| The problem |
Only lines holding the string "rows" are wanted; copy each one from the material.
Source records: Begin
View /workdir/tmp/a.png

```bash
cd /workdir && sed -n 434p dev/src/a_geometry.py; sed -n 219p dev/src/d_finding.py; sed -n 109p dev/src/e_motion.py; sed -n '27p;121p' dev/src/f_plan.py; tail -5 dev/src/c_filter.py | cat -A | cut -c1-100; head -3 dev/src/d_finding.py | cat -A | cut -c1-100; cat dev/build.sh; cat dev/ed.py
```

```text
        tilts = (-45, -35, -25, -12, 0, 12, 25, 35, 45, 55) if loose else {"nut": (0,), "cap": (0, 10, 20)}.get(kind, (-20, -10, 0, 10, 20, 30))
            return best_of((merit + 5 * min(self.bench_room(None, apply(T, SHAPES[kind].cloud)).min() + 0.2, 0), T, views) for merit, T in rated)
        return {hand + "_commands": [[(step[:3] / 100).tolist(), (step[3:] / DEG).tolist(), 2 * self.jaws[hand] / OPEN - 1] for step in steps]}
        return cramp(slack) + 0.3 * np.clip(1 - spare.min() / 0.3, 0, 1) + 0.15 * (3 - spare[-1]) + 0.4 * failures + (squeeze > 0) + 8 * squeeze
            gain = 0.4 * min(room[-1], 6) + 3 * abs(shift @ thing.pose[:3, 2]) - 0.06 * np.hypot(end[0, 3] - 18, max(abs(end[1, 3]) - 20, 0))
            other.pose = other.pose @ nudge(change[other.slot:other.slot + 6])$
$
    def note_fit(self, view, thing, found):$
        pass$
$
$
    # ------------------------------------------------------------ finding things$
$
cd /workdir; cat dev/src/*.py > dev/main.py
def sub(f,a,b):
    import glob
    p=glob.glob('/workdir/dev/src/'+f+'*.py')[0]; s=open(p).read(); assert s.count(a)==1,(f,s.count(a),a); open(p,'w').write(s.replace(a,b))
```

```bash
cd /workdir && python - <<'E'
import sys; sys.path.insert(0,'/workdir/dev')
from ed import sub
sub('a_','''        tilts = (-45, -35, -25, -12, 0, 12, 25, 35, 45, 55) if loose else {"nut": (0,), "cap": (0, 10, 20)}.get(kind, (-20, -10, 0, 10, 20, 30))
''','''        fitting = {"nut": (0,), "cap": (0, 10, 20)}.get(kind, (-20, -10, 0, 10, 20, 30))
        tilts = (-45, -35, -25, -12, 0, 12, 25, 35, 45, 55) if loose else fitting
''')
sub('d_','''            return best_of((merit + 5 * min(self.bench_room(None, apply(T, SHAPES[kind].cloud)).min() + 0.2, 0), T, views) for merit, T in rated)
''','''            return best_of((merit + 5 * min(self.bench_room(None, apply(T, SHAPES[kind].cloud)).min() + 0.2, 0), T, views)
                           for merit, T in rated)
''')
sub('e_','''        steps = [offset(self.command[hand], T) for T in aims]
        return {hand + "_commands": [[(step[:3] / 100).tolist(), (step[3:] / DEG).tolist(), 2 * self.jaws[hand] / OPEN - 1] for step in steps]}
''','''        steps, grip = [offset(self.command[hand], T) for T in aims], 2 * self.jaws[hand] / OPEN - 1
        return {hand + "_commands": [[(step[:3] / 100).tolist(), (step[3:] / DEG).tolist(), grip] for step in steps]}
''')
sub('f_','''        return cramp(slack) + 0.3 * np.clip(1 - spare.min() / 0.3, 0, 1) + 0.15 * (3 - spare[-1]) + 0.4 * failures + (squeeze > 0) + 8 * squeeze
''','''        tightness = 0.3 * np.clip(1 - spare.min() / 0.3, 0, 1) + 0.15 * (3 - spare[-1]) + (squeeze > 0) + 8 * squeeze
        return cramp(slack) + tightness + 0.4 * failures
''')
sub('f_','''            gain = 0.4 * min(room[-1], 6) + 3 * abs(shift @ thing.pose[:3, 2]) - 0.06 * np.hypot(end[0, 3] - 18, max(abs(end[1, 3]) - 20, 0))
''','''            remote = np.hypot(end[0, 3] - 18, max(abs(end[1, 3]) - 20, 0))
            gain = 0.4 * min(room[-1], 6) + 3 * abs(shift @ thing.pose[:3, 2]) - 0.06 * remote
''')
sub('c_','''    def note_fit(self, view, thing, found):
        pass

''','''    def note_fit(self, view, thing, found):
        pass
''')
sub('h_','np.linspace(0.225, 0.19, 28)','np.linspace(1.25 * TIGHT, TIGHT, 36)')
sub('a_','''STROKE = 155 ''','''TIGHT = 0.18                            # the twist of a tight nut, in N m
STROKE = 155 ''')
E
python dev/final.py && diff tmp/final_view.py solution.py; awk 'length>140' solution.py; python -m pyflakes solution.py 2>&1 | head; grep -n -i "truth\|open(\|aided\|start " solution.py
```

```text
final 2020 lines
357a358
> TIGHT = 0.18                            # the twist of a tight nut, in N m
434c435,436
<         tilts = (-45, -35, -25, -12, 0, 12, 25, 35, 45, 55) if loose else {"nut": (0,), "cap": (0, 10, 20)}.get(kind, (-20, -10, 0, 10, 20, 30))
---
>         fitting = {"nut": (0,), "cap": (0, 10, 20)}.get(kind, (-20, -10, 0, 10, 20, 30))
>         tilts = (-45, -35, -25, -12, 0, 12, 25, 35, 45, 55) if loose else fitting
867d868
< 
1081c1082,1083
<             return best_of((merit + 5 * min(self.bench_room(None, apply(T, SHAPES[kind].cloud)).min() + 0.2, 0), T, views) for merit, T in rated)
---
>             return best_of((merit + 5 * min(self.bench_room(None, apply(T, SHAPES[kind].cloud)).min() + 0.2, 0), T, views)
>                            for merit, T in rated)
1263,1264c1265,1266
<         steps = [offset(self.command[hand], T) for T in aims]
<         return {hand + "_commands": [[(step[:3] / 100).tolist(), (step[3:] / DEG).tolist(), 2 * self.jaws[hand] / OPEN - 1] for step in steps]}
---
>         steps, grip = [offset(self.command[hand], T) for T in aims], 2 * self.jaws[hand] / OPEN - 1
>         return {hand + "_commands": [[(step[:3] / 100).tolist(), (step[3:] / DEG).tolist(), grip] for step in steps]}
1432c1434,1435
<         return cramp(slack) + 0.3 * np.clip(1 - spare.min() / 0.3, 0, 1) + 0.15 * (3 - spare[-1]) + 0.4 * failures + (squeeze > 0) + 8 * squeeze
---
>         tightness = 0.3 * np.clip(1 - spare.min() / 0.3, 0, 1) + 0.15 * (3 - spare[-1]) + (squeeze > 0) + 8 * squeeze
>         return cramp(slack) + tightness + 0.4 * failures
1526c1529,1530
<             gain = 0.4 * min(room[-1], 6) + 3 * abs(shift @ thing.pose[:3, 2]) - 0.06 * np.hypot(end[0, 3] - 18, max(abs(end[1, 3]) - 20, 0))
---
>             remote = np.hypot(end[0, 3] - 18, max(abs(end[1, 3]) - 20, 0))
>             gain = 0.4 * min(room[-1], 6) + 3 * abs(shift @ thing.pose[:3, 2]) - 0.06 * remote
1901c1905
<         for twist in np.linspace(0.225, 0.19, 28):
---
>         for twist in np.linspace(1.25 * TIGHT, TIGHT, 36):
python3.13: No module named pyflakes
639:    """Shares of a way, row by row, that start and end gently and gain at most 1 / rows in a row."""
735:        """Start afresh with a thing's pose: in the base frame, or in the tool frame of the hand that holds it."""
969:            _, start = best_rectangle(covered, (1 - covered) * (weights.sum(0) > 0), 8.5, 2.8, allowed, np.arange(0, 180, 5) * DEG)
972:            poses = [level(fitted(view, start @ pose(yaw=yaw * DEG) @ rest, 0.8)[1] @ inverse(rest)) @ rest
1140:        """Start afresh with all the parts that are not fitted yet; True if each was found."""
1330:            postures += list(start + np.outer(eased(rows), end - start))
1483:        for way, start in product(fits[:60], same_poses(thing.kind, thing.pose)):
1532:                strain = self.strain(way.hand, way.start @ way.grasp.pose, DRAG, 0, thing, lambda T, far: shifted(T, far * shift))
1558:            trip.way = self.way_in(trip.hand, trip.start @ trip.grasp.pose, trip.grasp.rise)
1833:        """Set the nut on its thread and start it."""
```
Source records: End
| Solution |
639:    """Shares of a way, row by row, that start and end gently and gain at most 1 / rows in a row."""
1330:            postures += list(start + np.outer(eased(rows), end - start))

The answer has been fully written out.